The first plants left aquatic life to live on land 450 million years ago, resulting in the stunning diversity of plant life seen on land today.
This significant step required the ancestor of all terrestrial plants developing evolutionary innovations to adapt to the much lower levels of water and nutrients on land, as well as the direct ultraviolet radiation.
New collaborative research, involving ENSA scientists, has demonstrated that this was made possible by the mutually beneficial exchange of resources between plants and fungi.
Land plants fall into two main categories: vascular plants with stems and roots, and non-vascular plants such as mosses, called bryophytes.
Previous studies have shown the existence of genes that are essential for the proper functioning of symbiosis, particularly in vascular plants.

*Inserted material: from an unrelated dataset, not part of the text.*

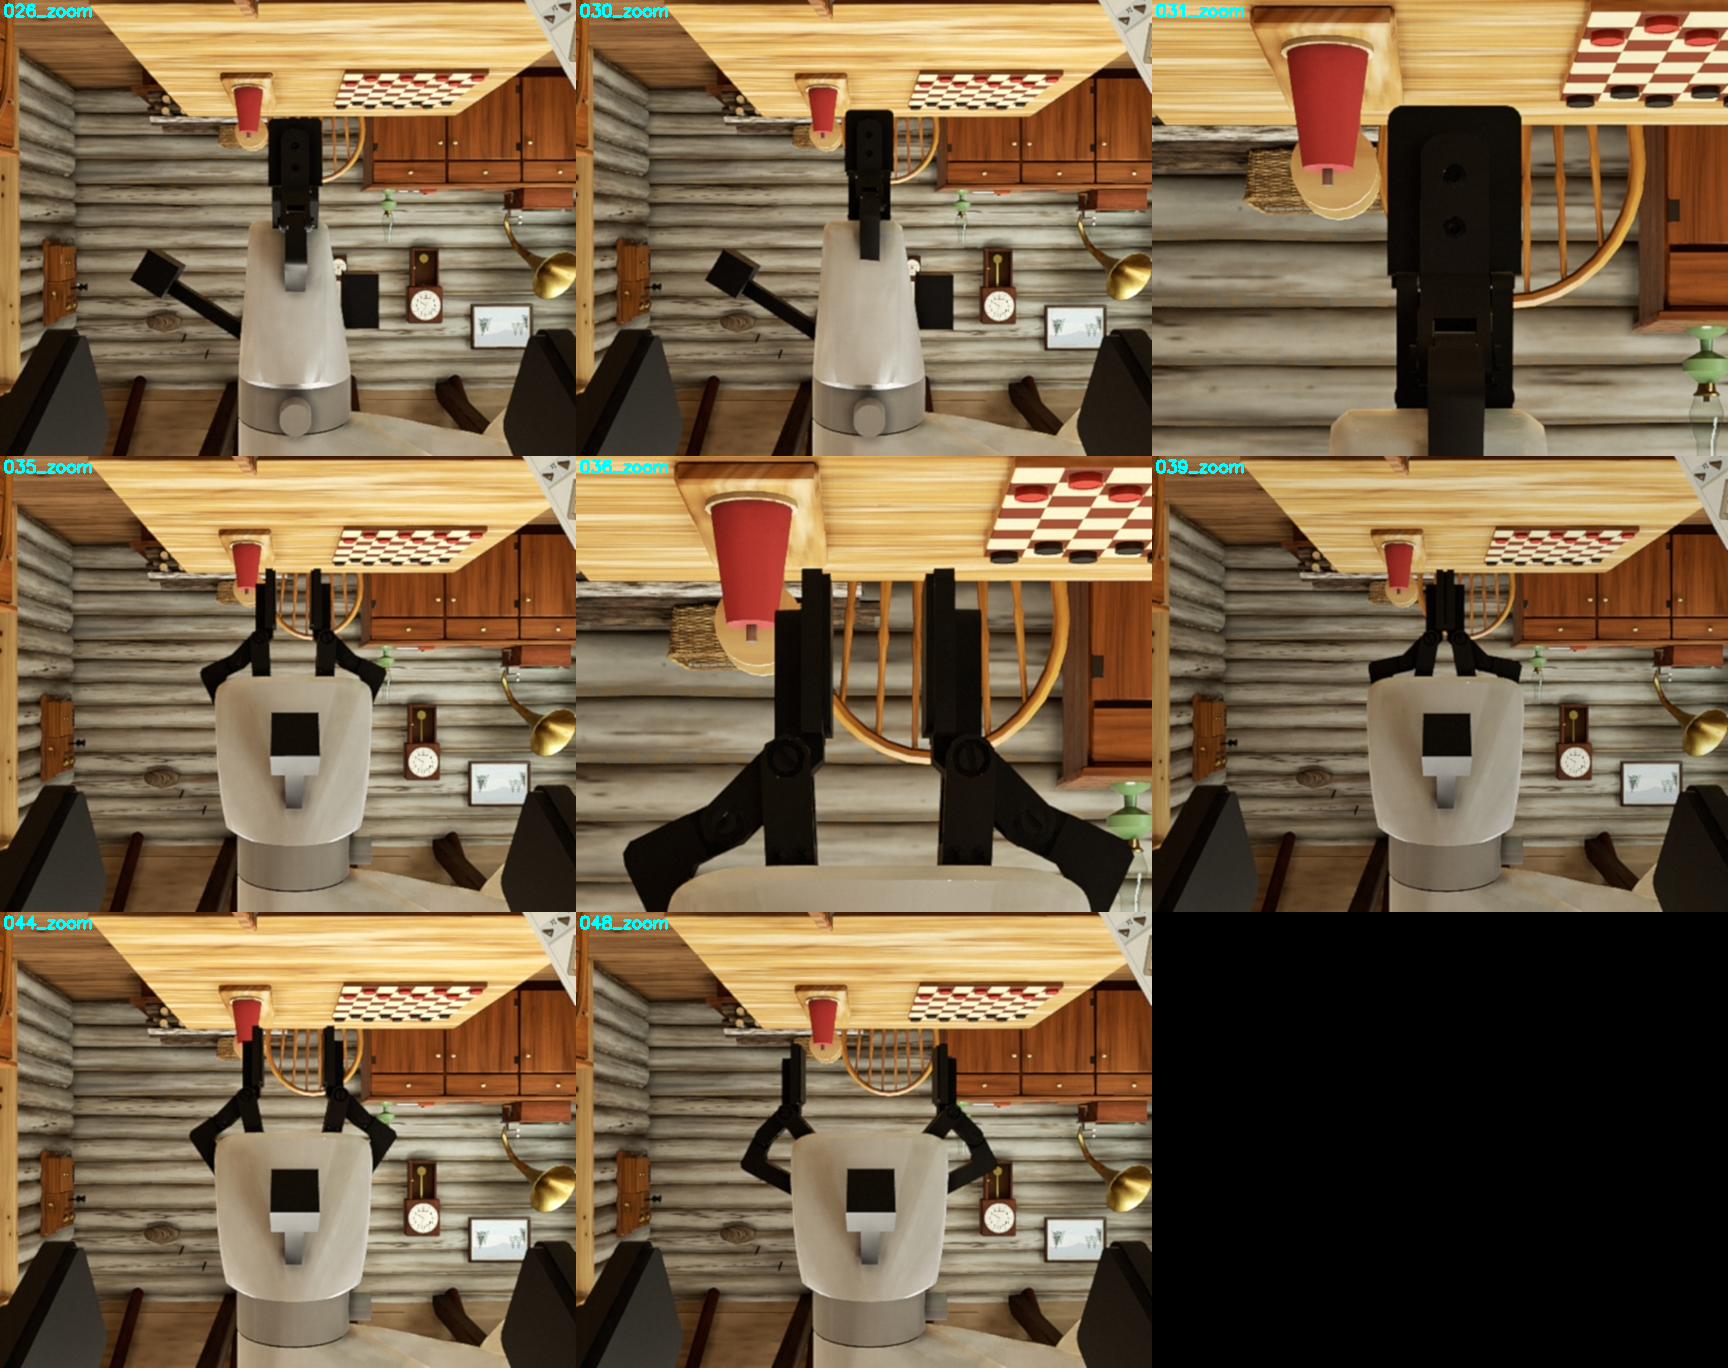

Published in Science on 21 May 2021, this research focused on a bryophyte resembling a succulent plant for which such genes had not yet been studied. The research team were able to demonstrate a lipid transfer between the plant and the fungus similar to that observed in vascular plants. By adapting the use of a molecular tool that allows DNA to be cleaved precisely, they were then able to modify a gene predicted as “symbiotic.” As in vascular plants, the interruption of lipid exchange between the plant and the fungus leads to symbiosis failure in the bryophyte.
The common ancestor of these two groups of plants, which colonised dry land, must therefore have exchanged lipids with the fungus, as do the plants of today. Thus, 450 million years later, one of the secrets of life’s first steps on land has finally been elucidated.
Professor Giles Oldroyd FRS, Russell R. Geiger Professor of Crop Science at the University of Cambridge and Inaugural Director of the Crop Science Centre said: “It has long been proposed that the evolution of the arbuscular mycorrhizal symbiosis was a prerequisite for plant colonisation of land. This new work demonstrates mechanistically how this early innovation occurred.”
This international research was led by the Laboratoire de Recherche en Sciences Végétales at the Université de Toulouse, and was supported by the Bill and Melinda Gates Foundation, as well as the UK Foreign, Commonwealth and Development Office as part of the Engineering Nitrogen Symbiosis for Africa project.